Input schemas describe structure but not intent. Descriptions should explain non-obvious parameter relationships and valid value ranges.

Purpose4/5

Does the description clearly state what the tool does and how it differs from similar tools?

The description clearly states the tool's purpose: 'Get the HTML content of the current page.' It specifies the verb ('Get') and resource ('HTML content'), making the function unambiguous. However, it doesn't explicitly differentiate from sibling tools like 'playwright_get_visible_text' or 'playwright_screenshot', which also retrieve page content in different formats.

Agents choose between tools based on descriptions.
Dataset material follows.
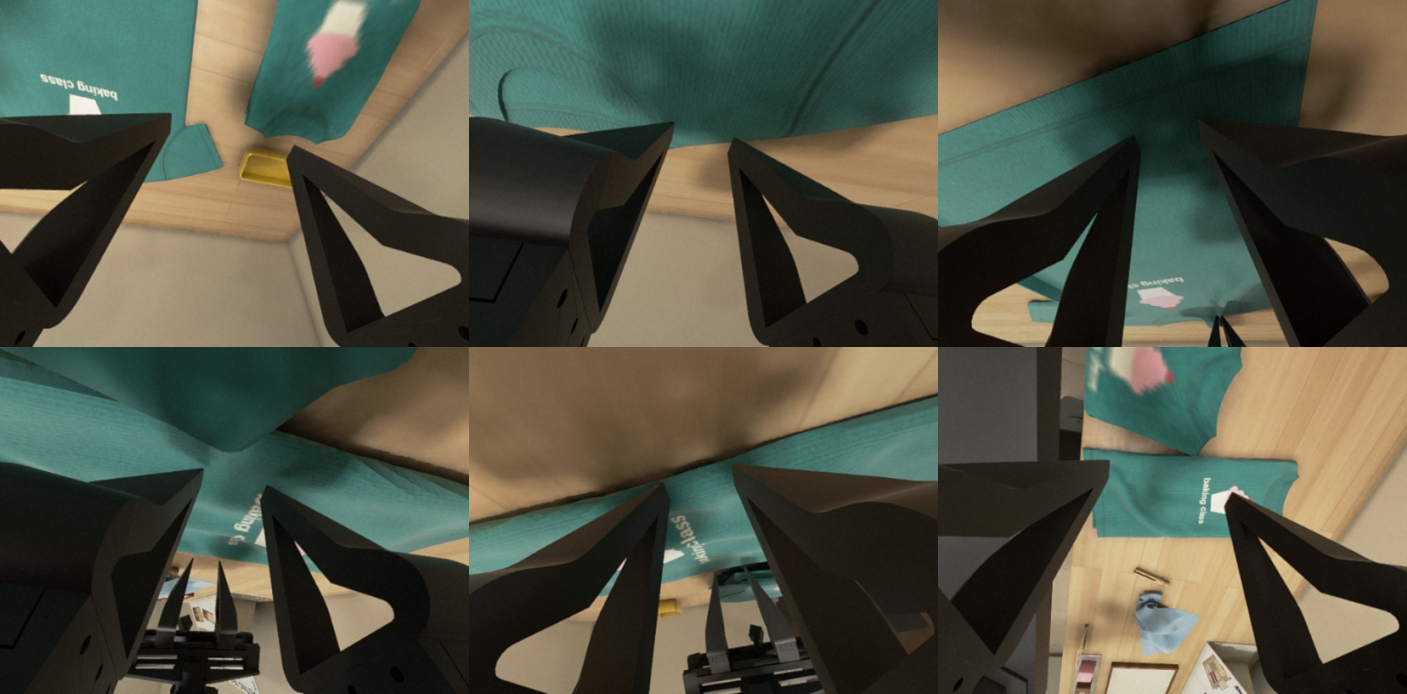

A clear purpose with a specific verb and resource helps agents select the right tool.

Usage Guidelines2/5

Does the description explain when to use this tool, when not to, or what alternatives exist?

The description provides no guidance on when to use this tool versus alternatives. It mentions a default behavior for script removal but doesn't compare it to other tools like 'playwright_get_visible_text' for text-only extraction or 'playwright_screenshot' for visual capture. There's no context about prerequisites or typical use cases.

Agents often have multiple tools that could apply. Explicit usage guidance like "use X instead of Y when Z" prevents misuse.